The maths only works in the travel eSIM's favour when your home plan makes roaming expensive or impractical. If your plan has already solved that problem, the travel eSIM is a solution to a problem you don't have.
The Fuse Approach: One Plan, Everywhere
Fuse is a UK mobile provider, not a travel eSIM product. The distinction matters. Fuse's Pulse and Surge plans are designed as your everyday UK plan — one eSIM that connects to all four UK networks (EE, Three, Vodafone, and O2) and switches automatically to the strongest signal wherever you are in the UK.
Roaming in 130+ countries is included in those plans not as a travel feature, but as part of what a modern UK plan should do. You don't need to think about it before a trip. You don't activate anything extra. You land, your phone connects, and your data works.

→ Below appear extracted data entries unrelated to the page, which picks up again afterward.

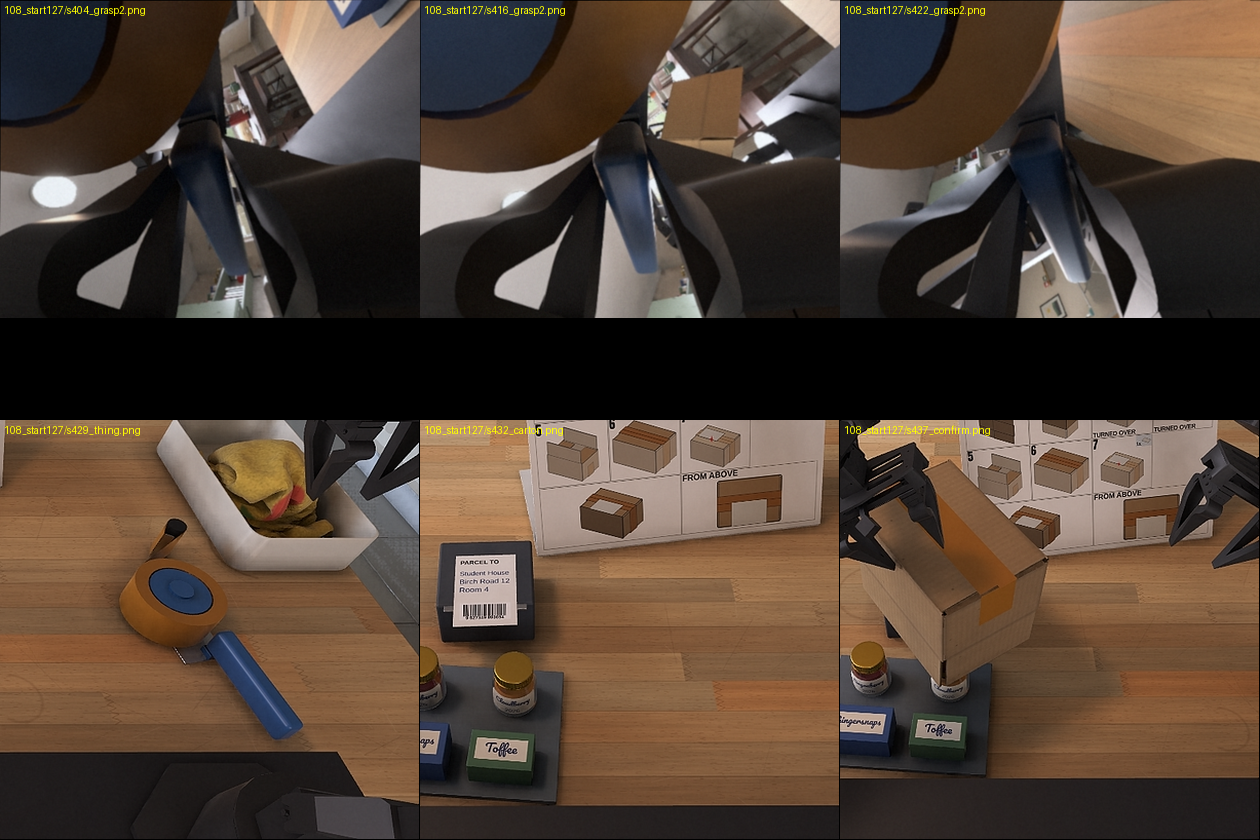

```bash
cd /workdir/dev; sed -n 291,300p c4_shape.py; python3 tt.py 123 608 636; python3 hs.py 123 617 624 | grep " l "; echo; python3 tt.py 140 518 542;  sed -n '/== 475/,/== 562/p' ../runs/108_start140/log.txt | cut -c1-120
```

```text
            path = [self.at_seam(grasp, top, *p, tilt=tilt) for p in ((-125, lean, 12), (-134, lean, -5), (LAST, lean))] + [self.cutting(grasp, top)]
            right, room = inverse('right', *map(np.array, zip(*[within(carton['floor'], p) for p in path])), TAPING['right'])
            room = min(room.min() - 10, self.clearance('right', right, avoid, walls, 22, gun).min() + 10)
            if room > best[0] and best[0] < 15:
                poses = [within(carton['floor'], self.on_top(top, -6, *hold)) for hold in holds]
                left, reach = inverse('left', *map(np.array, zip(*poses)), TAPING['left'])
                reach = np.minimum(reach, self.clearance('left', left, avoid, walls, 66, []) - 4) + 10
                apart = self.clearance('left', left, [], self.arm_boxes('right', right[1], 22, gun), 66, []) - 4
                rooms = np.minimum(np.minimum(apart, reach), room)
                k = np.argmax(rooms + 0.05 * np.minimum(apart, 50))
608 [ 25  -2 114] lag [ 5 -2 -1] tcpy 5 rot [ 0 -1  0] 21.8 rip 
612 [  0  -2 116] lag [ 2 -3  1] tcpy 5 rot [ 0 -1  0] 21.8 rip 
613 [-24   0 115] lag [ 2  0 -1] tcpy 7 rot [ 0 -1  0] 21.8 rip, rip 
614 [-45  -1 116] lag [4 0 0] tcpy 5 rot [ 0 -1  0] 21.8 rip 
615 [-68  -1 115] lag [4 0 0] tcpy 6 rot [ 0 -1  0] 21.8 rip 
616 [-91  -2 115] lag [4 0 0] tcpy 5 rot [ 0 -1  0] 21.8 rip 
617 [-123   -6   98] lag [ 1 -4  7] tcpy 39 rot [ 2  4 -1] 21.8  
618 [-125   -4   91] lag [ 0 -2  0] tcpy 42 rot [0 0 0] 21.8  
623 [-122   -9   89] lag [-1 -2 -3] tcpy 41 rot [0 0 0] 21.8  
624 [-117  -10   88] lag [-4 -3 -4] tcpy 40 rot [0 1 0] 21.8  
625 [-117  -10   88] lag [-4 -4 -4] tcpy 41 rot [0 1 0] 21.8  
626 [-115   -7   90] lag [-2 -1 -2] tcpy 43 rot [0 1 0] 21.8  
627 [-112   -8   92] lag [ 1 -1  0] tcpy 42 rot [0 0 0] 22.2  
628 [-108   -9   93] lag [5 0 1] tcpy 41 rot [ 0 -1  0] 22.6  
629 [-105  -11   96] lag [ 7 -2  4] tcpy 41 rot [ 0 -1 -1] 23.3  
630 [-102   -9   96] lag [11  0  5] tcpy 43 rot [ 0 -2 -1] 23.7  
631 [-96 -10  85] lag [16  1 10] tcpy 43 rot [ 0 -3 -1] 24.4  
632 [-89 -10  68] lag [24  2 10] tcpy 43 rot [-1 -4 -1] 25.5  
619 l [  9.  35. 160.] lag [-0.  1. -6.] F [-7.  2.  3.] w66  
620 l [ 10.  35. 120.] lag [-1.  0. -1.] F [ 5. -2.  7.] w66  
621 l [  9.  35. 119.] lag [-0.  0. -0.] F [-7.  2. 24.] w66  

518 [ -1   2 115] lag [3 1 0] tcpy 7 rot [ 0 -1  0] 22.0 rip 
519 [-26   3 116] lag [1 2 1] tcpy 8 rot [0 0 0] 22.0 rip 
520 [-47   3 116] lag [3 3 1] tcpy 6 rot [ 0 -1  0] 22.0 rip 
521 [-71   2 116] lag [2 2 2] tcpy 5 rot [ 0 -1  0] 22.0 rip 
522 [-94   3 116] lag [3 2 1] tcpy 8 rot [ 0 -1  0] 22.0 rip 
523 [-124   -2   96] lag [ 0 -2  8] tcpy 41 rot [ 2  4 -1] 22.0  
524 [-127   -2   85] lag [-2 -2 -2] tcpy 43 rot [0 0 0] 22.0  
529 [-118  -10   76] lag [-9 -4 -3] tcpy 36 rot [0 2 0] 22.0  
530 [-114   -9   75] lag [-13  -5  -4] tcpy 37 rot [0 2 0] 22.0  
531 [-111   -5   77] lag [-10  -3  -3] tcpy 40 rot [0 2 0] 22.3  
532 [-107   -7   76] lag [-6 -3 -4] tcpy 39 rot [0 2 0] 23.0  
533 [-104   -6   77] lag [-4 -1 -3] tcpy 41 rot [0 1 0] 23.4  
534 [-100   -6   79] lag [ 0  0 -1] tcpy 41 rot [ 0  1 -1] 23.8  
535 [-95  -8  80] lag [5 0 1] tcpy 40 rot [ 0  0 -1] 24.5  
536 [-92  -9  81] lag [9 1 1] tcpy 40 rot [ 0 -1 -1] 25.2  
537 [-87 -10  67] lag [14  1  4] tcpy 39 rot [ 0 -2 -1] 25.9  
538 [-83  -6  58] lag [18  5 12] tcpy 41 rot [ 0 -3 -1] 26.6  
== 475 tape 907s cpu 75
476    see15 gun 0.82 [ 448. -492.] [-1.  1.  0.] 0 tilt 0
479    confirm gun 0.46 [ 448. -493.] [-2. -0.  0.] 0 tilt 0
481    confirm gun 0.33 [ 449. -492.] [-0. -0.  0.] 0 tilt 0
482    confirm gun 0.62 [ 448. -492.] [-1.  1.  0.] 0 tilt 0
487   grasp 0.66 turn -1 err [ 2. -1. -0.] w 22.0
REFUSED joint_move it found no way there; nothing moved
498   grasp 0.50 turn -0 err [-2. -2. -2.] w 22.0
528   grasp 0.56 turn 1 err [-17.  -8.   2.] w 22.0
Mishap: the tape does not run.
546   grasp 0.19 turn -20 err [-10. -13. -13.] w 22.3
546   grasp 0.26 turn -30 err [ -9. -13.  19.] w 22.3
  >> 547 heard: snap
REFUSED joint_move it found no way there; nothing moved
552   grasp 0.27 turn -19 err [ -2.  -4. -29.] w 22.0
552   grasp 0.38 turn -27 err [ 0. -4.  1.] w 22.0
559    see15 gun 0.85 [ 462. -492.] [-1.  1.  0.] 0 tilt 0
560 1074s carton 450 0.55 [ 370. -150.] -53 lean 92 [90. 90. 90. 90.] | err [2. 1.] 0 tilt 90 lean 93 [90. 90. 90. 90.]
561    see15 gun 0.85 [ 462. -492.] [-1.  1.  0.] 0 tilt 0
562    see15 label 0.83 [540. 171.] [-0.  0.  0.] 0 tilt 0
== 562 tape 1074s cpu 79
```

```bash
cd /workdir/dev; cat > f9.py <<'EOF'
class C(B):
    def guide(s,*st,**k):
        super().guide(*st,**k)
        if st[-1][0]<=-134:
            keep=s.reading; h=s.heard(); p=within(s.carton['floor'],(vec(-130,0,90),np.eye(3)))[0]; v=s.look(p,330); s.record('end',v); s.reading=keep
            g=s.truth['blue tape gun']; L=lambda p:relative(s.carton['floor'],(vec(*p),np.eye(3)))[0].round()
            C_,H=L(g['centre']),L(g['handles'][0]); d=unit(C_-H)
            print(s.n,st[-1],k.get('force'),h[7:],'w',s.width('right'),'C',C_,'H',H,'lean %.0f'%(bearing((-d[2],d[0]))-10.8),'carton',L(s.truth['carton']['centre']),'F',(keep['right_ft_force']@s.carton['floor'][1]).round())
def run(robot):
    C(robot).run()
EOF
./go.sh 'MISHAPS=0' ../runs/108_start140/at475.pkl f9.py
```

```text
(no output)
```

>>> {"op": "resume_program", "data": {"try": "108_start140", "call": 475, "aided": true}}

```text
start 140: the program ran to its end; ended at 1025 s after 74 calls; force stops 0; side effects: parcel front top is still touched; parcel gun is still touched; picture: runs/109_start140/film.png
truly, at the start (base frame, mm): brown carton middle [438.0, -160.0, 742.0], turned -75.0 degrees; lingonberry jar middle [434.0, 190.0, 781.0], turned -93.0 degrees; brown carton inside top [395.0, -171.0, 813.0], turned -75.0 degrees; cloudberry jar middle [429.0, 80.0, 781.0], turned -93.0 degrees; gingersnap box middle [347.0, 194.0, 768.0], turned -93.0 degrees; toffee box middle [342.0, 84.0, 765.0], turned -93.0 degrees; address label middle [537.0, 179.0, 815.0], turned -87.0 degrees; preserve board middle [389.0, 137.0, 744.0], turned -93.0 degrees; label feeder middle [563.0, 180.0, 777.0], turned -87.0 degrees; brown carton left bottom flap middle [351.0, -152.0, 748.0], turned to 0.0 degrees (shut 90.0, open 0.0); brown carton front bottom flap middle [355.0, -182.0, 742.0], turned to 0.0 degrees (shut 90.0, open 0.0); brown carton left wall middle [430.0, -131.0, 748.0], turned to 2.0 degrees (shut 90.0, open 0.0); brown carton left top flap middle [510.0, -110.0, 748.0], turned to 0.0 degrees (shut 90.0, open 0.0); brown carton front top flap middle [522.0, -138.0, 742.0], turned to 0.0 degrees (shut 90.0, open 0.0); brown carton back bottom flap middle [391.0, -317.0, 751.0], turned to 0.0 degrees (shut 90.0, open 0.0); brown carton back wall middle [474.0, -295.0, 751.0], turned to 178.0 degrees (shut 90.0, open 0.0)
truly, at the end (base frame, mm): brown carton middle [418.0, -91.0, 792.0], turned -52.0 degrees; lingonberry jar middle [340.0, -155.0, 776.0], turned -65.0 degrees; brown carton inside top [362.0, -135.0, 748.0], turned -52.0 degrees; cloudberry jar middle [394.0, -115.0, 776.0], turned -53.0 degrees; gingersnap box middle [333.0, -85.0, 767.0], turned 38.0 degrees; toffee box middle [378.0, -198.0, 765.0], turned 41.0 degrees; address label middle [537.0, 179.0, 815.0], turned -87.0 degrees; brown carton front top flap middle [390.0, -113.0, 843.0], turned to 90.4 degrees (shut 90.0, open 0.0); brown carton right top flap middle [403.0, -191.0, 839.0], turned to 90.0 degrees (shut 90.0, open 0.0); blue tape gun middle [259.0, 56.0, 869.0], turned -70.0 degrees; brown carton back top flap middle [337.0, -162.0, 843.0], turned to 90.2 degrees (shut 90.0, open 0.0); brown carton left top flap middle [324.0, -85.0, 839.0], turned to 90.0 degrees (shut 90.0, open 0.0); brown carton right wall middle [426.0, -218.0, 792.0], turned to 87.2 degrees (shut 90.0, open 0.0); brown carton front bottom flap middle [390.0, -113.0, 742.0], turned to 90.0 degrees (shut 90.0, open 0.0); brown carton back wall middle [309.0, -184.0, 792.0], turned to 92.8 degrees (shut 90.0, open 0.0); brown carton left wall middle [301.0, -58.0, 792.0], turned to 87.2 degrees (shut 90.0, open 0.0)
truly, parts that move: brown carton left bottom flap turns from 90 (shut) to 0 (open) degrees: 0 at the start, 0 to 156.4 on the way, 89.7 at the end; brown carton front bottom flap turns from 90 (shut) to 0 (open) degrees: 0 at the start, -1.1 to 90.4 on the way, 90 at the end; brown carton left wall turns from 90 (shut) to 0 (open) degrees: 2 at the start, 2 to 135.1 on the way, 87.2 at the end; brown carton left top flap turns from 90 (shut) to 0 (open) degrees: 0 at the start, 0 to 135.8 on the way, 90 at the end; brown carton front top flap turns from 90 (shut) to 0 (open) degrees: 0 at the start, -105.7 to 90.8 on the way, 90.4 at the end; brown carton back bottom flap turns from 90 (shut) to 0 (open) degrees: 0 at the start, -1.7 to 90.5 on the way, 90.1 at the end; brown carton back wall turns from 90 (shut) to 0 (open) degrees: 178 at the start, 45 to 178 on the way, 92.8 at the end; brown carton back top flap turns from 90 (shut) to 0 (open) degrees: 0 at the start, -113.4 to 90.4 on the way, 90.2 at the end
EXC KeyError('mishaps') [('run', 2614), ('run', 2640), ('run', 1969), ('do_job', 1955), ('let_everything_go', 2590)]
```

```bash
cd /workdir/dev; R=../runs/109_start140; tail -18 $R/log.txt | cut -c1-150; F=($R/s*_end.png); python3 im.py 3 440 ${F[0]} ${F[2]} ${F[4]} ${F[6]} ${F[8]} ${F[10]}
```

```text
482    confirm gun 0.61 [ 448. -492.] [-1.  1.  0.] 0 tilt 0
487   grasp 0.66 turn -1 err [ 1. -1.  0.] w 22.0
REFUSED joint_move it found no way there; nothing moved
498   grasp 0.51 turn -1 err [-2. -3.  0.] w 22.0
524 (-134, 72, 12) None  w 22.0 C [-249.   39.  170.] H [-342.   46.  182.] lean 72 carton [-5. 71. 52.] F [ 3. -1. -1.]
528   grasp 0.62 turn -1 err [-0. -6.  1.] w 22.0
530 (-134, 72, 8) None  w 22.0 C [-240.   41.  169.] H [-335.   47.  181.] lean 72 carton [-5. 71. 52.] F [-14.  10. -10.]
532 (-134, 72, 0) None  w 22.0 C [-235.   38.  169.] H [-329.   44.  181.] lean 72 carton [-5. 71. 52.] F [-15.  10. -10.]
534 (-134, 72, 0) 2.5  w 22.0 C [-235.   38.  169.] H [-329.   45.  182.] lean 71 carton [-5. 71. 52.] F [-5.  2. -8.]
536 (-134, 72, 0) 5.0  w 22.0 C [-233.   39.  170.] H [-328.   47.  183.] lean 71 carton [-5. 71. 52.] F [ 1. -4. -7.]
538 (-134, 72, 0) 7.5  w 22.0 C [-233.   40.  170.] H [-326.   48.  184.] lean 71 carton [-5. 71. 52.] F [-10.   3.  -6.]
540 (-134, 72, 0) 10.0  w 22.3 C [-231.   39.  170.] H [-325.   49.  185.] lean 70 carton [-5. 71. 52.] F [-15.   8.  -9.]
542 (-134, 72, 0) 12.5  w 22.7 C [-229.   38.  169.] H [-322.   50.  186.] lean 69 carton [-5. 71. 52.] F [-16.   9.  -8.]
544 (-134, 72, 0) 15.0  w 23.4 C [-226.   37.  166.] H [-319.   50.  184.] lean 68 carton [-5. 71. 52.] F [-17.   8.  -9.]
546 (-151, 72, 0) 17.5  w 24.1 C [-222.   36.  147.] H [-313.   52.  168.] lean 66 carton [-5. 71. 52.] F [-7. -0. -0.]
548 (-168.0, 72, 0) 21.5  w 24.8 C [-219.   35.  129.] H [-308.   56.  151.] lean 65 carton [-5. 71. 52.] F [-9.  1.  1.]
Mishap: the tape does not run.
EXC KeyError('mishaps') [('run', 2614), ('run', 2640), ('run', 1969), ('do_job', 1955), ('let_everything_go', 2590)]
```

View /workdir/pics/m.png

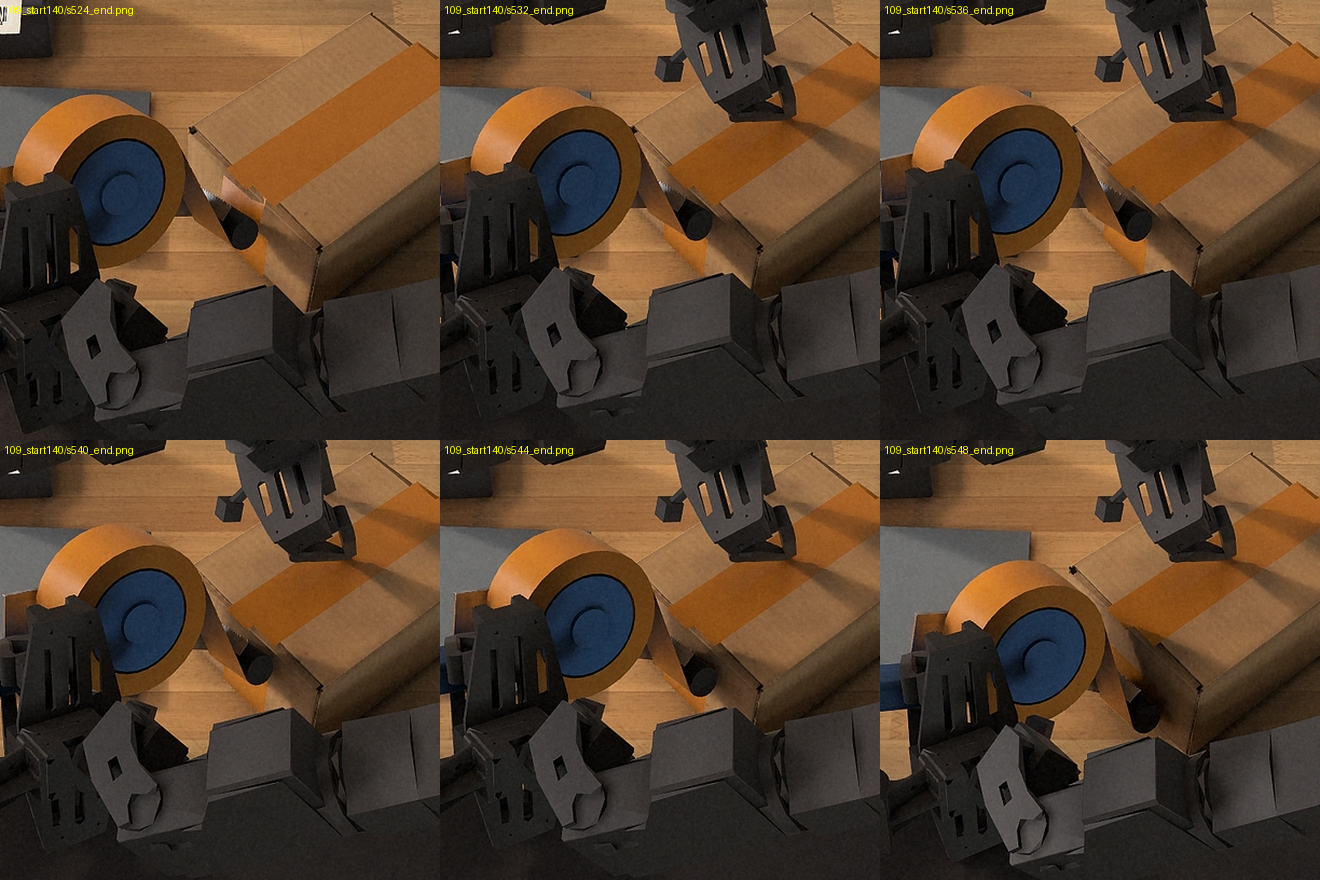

Fuse is the only UK provider combining all-four-network coverage with roaming in 130+ countries — which means you get the best possible signal at home and a reliable connection abroad, all on a single rolling monthly plan.
If you're currently on a plan that charges daily roaming fees or doesn't cover your destinations, it's worth asking whether a travel eSIM is really the answer — or whether switching your UK plan solves the problem more cleanly.
Explore Fuse's roaming coverage or compare plans to see what's included.
FAQ
Do I need a separate travel eSIM if my UK plan includes roaming?
No. If your UK plan includes roaming in your destination country, a travel eSIM is redundant. You'll use your normal data allowance abroad with no daily fees, and your UK number stays active for calls and texts. Fuse's Pulse and Surge plans include roaming in 130+ countries as standard.
Can I use two eSIMs at the same time on my phone?
Most modern smartphones support dual-SIM functionality, including two active eSIM profiles simultaneously. You can designate one for data and one for calls and texts. However, managing two profiles adds complexity — if your UK plan already includes roaming, there's usually no need.
Will my UK number still work abroad if I use a travel eSIM for data?
Your UK number remains tied to your UK SIM or eSIM profile. If that profile is active (even while a travel eSIM handles data), calls and texts to your UK number will still arrive. But if you've made your UK profile inactive to avoid roaming charges, you won't receive them without switching back.
Does having an eSIM mean I automatically have roaming?
No. An eSIM is a technology, not a plan feature. Roaming depends on your specific plan. Fuse's Spark plan is UK-only and doesn't include roaming. Pulse and Surge include roaming in 130+ countries. Always check your plan, not just your SIM type.
Is a travel eSIM cheaper than roaming on a UK plan?
It depends on your plan. If your UK plan charges daily roaming fees, a travel eSIM can save money on longer trips. If your UK plan includes roaming as standard with no daily fees — like Fuse's Pulse and Surge — then a travel eSIM costs more, not less, because you'd be paying for something already included.